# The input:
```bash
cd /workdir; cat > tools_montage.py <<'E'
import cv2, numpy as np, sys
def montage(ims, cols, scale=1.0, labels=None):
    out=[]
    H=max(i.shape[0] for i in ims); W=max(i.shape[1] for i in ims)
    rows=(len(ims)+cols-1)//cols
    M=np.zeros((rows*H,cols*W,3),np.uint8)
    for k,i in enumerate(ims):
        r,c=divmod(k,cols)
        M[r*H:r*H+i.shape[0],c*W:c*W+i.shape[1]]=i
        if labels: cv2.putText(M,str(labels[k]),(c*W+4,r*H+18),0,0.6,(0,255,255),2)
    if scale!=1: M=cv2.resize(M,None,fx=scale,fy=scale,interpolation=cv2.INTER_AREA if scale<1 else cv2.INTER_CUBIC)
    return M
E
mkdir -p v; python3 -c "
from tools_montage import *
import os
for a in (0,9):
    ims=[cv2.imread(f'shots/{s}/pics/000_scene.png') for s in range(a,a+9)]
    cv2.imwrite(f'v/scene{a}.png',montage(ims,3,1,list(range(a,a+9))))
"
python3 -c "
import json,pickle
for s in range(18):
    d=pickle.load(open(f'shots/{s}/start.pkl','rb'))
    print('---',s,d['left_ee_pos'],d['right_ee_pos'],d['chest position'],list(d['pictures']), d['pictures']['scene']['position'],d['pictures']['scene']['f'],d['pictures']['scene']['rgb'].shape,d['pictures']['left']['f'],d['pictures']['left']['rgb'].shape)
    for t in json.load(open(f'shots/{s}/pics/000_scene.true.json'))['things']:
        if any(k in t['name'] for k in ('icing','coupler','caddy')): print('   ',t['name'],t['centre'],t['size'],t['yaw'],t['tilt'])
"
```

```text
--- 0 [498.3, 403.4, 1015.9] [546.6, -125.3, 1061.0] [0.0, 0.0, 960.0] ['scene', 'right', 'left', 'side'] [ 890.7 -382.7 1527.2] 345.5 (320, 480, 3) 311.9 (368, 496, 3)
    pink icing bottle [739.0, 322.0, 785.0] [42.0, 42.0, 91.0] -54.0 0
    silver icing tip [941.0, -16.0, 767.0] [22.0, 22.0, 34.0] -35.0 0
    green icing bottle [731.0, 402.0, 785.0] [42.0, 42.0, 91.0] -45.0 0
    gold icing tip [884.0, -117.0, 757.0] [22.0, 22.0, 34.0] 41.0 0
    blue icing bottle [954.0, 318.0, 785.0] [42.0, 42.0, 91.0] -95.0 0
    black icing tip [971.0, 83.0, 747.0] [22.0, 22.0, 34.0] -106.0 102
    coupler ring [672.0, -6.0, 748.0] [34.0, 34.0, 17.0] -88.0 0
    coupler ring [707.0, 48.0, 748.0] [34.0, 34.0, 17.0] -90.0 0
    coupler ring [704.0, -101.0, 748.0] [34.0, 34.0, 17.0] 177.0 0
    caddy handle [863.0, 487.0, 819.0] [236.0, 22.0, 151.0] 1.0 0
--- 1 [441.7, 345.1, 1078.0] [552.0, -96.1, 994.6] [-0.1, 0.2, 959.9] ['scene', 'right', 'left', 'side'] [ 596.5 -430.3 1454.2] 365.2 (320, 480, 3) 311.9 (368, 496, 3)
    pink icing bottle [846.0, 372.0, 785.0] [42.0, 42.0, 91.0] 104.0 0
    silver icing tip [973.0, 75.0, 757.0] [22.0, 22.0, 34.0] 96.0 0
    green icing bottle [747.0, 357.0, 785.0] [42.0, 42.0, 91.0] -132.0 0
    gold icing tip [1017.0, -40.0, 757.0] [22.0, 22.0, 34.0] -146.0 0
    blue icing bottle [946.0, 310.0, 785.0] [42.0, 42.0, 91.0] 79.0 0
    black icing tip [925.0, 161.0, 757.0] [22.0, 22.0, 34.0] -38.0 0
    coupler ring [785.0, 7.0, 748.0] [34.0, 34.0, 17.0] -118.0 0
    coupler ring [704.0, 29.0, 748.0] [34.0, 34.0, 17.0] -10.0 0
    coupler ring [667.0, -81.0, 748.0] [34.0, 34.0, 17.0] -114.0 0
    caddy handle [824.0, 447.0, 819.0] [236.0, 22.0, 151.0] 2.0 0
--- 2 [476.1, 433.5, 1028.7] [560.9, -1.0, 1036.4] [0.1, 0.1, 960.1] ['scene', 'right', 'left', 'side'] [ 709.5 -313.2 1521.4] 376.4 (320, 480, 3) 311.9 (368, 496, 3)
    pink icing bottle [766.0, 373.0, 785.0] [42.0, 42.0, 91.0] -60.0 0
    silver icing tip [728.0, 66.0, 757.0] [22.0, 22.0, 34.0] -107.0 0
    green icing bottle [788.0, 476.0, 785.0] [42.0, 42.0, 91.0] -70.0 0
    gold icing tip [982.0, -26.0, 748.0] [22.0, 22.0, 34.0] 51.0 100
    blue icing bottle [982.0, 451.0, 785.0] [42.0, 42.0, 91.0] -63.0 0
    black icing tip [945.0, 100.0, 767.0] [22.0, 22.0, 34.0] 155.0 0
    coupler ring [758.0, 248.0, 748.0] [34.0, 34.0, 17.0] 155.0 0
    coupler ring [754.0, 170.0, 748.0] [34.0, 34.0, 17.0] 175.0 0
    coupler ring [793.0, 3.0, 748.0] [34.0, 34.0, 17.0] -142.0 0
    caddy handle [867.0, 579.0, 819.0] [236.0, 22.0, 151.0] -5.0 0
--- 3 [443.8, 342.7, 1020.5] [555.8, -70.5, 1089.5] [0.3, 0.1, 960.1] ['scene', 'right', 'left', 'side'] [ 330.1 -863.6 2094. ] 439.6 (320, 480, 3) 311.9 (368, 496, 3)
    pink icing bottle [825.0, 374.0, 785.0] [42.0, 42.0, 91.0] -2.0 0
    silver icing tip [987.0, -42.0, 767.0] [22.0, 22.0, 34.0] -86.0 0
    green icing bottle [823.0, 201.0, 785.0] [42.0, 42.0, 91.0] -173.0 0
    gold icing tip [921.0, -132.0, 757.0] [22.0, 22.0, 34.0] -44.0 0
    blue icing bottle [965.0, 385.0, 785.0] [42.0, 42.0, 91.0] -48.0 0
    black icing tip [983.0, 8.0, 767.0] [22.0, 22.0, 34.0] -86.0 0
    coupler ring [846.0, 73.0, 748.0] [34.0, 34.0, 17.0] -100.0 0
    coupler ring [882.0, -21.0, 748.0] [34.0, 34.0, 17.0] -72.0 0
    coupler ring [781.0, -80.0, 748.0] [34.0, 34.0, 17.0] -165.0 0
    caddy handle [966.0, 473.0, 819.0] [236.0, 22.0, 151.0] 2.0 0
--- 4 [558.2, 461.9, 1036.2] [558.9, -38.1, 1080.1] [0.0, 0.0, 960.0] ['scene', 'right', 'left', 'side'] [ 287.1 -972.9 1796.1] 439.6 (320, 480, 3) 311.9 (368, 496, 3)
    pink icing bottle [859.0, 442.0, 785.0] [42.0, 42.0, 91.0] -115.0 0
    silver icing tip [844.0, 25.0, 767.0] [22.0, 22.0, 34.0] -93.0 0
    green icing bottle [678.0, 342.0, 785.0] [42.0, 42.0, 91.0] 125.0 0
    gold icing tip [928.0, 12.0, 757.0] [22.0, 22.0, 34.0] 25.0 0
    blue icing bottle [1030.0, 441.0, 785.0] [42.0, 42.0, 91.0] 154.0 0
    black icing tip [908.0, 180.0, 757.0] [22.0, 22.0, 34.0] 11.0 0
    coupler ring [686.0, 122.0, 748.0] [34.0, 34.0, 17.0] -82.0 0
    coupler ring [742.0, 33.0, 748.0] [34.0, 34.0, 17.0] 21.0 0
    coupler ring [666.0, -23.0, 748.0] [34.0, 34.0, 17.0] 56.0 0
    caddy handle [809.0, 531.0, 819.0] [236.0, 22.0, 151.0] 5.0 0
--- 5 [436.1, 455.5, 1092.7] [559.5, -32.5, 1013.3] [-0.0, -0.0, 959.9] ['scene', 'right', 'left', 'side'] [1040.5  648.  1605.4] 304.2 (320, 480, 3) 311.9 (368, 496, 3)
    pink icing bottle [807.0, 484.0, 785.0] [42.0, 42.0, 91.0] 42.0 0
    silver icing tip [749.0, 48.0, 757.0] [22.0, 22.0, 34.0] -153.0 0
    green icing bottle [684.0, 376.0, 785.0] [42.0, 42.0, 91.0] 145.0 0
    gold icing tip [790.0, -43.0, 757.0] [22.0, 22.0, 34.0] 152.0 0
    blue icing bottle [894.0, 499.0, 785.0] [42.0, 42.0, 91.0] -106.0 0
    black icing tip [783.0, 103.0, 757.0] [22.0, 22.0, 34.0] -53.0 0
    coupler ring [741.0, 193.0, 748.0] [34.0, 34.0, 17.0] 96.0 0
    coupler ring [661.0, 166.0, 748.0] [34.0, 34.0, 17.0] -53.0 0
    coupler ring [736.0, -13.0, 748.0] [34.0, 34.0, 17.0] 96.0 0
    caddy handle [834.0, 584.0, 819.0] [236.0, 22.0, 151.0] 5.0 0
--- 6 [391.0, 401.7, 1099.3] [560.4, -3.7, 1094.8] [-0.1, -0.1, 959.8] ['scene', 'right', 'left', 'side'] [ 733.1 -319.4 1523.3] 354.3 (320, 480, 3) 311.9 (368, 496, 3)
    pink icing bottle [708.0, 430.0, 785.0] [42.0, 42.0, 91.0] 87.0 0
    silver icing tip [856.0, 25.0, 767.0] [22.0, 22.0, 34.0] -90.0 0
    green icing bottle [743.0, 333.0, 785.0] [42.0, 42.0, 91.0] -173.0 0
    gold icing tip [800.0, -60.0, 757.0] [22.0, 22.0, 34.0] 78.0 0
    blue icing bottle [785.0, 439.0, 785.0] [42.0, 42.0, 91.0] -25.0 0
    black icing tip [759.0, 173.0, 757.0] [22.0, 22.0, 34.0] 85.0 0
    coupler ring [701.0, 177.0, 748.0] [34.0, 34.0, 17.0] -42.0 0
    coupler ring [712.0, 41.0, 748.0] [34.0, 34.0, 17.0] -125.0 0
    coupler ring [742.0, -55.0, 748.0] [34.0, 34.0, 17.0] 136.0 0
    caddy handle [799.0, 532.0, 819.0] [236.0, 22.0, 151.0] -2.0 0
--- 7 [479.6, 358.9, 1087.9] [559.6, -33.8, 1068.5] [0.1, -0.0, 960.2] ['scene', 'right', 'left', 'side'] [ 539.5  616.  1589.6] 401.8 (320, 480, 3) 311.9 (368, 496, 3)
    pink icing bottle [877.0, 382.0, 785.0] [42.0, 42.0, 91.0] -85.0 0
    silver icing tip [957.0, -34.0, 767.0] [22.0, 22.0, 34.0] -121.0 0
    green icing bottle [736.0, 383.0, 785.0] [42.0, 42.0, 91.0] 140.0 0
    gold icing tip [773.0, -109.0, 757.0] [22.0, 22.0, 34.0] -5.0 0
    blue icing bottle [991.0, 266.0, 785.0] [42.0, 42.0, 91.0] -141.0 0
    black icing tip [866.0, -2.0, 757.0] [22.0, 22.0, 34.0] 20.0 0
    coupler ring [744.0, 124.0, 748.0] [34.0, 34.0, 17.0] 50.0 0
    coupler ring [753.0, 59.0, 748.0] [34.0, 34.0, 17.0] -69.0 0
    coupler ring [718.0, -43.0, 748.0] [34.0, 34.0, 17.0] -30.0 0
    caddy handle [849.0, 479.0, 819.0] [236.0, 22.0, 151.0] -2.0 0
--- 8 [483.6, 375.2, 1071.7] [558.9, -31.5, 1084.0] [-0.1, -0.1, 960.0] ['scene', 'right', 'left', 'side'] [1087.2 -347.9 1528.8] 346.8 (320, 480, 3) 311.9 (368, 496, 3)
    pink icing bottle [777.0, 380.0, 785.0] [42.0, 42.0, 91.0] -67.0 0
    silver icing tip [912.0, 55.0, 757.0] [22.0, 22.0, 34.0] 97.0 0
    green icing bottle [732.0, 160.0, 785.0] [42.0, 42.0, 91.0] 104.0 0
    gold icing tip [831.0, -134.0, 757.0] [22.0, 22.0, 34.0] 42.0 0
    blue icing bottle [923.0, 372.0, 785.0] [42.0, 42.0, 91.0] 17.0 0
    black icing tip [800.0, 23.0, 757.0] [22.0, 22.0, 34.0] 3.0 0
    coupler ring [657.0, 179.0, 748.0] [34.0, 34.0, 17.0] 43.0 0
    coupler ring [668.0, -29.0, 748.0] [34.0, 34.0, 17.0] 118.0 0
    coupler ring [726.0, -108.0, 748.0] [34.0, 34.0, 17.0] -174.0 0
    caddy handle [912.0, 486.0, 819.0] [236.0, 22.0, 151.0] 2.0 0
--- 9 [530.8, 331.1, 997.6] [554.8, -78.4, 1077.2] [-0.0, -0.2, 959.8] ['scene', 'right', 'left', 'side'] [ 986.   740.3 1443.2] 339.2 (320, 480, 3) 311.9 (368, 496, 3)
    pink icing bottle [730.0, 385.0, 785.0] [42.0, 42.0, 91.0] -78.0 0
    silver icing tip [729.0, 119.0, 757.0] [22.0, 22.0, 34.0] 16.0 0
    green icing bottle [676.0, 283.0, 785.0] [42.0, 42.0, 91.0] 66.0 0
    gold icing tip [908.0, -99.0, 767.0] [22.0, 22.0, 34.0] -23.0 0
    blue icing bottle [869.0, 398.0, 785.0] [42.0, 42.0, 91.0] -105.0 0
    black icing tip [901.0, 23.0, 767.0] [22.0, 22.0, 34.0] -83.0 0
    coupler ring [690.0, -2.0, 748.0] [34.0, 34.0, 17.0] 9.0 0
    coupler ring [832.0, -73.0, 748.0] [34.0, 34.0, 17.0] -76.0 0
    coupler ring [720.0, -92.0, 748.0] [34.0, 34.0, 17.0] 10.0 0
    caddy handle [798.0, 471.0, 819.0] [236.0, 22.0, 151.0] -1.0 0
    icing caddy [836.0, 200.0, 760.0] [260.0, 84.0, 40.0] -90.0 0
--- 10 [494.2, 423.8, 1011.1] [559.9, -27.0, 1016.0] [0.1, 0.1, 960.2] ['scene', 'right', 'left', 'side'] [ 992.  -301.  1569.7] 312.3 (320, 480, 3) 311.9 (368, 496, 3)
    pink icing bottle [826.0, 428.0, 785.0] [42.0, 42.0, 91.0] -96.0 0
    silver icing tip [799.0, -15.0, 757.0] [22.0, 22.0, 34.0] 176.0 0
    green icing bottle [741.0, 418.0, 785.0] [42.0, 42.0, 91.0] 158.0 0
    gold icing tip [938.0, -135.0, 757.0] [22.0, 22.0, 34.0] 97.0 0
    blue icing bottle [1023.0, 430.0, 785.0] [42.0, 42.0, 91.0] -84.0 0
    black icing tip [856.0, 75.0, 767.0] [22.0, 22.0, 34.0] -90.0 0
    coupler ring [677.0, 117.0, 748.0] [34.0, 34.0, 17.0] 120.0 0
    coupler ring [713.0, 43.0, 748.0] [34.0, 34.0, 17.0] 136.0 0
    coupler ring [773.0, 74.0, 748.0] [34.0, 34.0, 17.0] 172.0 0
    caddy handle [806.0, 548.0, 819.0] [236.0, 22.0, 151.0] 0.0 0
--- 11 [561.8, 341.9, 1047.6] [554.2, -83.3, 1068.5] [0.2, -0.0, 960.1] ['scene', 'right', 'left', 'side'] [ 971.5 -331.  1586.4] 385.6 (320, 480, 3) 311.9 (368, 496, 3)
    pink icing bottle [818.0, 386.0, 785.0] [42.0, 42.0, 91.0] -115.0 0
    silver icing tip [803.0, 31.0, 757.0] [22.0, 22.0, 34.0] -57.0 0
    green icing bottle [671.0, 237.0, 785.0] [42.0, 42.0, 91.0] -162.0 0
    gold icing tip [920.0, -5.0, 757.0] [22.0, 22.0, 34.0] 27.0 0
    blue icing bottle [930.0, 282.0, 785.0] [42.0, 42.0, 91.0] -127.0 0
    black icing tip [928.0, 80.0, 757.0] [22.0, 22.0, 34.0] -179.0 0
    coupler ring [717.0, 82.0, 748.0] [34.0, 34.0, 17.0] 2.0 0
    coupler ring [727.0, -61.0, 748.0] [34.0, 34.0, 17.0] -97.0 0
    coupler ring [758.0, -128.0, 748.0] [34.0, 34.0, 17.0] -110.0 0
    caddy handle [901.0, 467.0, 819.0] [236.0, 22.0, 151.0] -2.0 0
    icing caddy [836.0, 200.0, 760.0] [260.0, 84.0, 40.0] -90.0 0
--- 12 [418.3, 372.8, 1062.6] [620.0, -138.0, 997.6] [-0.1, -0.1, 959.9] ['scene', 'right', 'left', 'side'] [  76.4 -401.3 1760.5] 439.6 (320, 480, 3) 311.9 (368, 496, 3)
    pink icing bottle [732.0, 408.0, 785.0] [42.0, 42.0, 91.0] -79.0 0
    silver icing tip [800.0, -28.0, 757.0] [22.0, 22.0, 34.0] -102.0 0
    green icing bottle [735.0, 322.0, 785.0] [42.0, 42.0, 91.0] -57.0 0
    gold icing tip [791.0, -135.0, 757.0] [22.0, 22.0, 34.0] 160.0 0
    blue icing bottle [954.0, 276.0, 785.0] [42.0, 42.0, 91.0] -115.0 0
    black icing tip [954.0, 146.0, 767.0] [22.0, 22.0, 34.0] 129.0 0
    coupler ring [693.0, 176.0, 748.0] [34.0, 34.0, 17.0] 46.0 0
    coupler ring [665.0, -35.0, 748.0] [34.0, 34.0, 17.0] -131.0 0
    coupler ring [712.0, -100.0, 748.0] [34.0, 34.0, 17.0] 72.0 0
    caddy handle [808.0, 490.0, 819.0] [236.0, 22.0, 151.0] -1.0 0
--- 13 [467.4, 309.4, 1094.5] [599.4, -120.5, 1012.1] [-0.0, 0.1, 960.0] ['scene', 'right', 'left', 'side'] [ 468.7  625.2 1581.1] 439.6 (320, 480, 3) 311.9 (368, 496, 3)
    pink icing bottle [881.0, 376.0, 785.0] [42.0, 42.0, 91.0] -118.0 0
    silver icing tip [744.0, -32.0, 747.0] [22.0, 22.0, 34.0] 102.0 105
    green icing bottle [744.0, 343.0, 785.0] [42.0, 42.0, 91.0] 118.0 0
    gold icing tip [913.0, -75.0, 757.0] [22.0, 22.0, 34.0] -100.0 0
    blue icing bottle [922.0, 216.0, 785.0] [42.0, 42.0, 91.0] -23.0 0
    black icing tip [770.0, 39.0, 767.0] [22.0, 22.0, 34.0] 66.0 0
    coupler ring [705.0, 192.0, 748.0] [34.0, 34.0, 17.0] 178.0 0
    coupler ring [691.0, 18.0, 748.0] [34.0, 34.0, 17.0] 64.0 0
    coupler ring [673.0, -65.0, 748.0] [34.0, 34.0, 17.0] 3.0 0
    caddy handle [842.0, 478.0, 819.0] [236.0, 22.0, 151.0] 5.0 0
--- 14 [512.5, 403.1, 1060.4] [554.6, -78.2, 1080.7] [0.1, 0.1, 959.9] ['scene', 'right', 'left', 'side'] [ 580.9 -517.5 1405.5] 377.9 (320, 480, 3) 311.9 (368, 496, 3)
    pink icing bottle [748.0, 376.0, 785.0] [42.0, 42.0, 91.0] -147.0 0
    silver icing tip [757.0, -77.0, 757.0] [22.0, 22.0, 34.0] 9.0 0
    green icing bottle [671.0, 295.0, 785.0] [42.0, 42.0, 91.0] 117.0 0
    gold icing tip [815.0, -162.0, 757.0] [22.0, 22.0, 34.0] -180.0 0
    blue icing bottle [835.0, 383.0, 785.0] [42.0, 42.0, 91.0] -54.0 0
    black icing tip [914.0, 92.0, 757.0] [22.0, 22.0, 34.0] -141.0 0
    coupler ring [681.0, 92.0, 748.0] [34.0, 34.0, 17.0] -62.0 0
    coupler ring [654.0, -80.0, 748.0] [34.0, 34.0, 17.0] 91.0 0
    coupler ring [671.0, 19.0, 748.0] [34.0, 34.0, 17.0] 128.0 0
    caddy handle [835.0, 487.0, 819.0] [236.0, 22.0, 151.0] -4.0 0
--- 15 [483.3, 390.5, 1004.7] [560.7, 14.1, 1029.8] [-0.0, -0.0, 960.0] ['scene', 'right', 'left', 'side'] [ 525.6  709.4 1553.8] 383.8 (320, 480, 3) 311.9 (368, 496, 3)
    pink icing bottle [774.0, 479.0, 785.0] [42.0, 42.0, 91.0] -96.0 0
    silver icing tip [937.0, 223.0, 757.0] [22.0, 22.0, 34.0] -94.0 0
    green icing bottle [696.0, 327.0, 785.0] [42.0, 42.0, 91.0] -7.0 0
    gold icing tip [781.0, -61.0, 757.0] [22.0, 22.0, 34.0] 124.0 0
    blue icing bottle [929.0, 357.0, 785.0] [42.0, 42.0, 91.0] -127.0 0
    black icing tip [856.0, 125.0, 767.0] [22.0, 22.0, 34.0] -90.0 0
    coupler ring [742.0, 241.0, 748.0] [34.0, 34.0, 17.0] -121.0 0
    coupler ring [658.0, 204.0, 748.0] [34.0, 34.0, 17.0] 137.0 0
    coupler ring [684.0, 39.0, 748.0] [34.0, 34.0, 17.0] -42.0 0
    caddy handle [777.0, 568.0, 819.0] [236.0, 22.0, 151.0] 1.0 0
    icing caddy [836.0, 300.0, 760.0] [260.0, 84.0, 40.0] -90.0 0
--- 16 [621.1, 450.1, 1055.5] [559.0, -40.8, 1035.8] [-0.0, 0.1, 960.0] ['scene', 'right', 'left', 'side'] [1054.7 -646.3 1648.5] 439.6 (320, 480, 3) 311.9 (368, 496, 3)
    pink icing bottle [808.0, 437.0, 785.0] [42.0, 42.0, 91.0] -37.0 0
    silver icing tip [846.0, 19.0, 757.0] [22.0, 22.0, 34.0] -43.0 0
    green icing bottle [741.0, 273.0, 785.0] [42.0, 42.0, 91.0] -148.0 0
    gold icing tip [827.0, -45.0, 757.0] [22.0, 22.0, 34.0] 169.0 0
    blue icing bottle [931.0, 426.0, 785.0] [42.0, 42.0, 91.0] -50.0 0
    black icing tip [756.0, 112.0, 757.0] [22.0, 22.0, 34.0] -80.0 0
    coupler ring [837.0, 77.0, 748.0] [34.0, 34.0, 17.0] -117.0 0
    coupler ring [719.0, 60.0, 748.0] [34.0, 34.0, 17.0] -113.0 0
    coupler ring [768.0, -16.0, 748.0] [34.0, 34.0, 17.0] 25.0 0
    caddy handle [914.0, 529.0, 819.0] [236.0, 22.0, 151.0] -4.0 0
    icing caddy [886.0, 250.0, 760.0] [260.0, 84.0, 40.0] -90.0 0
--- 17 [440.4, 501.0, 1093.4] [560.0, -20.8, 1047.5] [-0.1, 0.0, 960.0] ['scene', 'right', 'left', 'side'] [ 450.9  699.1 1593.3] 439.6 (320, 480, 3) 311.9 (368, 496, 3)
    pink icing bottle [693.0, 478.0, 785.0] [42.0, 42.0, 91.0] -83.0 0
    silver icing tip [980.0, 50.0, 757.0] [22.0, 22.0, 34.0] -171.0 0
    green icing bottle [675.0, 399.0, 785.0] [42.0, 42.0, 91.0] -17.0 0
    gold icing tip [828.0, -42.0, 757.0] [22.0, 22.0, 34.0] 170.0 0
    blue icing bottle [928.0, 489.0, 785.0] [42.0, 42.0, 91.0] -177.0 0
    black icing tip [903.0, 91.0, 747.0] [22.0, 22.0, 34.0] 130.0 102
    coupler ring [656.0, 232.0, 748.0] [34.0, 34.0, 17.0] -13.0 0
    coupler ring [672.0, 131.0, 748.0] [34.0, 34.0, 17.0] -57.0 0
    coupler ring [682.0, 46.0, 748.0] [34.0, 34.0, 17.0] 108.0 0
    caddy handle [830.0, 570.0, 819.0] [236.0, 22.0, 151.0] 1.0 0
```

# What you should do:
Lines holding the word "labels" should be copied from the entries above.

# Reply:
def montage(ims, cols, scale=1.0, labels=None):
        if labels: cv2.putText(M,str(labels[k]),(c*W+4,r*H+18),0,0.6,(0,255,255),2)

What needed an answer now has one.